5 lessons I’ve learnt growing TAINA internationally
With TAINA’s Platform relevant to financial institutions globally, where we focus and how to succeed in these markets is really important for us. Here are some key lessons learnt from our international journey so far:
- 1. Do your research: Choosing a new market requires dedicated focus and a lot of information-gathering before you can sell to the local clients—for example for TAINA, US banks will approach certain aspects of regulation in a particular way, while Swiss financial institutions have a special approach to client data. Don’t rush; take the time to get this right.
- 2. Choose the right market: In choosing your markets, you must be guided by the strength of the client demand that you observe and feel, rather than any hypothetical metrics. Keeping in touch with our chosen markets, observing demand, while drawing in clients has been essential.
London is our first home and where our HQ remains. Our very first client, however, was a UK-headquartered global institution that discovered us remotely from its office in the US. We still have a very close personal and working relationship with this client and one of the things we are grateful to them for is opening our minds to the US market very early on in our development.
We continued to receive strong interest from the US market and the US has become a key focus for us, not as a deliberate strategy on our part, but as a result of market traction. We set up our first base in the US at Rise by Barclays with all of our hires in the US based on exceptional talent rather than due to geography.
With TAINA’s next hub likely to be Switzerland, we are applying all the lessons from our US setup to this next stage of our development—and taking the opportunity to share that learning here. We know that we will learn even more through the experience of establishing TAINA in Switzerland.
As with the US, we are taking our time and focusing on our clients and partners before we set up a physical base in Switzerland. Whilst, culturally, the two markets are clearly different, with varying approaches to systems, legislation, and transparency, we aim to keep TAINA’s values consistent.

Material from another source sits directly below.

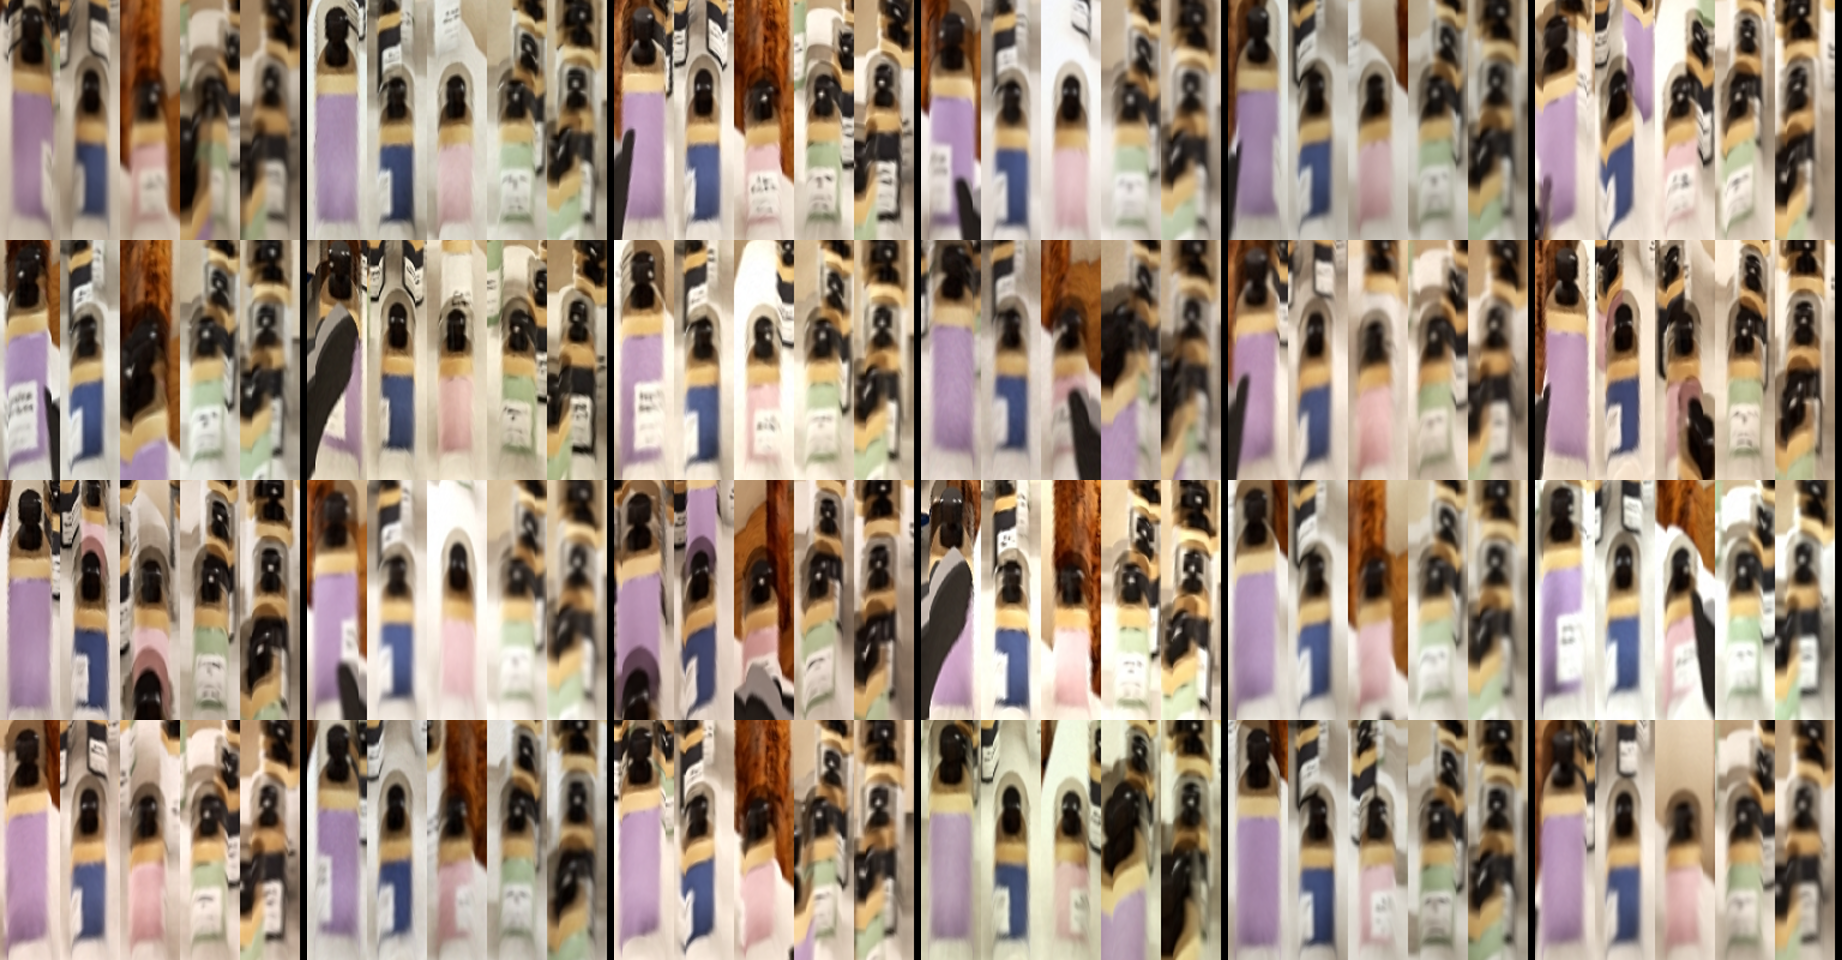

- 3. Different markets have different characteristics: Similar institutions in different markets will move at different speeds so you need to balance the strength of demand from local clients with sales cycles in your chosen market. Size is not necessarily a determinant of efficacy; this means you can prioritise a faster-moving institution where decisions based on size might take you in the wrong direction. And don’t assume that success in one market will automatically lead to success in another.
- 4. Boots on the ground: The first person on the ground in a new location is crucial, with the classic advice being to send a co-founder. As TAINA’s single founder, I could not leave our base to go to the US, so I relied on an amazing person, Rasheed Khan, a phenomenal thought leader who I originally met during his time at Goldman Sachs. I can admit now that I agonised over that decision. I had done all the research and was aware that, typically, first local hires who have not previously been with the team do not work out. But Rasheed defied all these stats, making the move a huge success and, today, we feel that our US team is part of the family, part of TAINA’s DNA. This is entirely Rasheed’s achievement and we cannot imagine getting through any major core initiative without our US team.
- 5. Partnerships and trust are critical: Local partners and local knowledge are super important on your international journey. In our case this includes our clients, industry thought leaders, Big 4 firms, Universities, technology companies and many other stakeholders who have and continue to be incredibly valuable on our journey and whose trust we cherish above all.
In our last round we welcomed Anthemis, SIX FinTech Ventures, Tribeca ESP and Reciprocal VC alongside our existing investors. This was a very deliberate choice based on many months of research and conversations and now, without doubt, we have the best partners to help us grow further, in both the US and Switzerland.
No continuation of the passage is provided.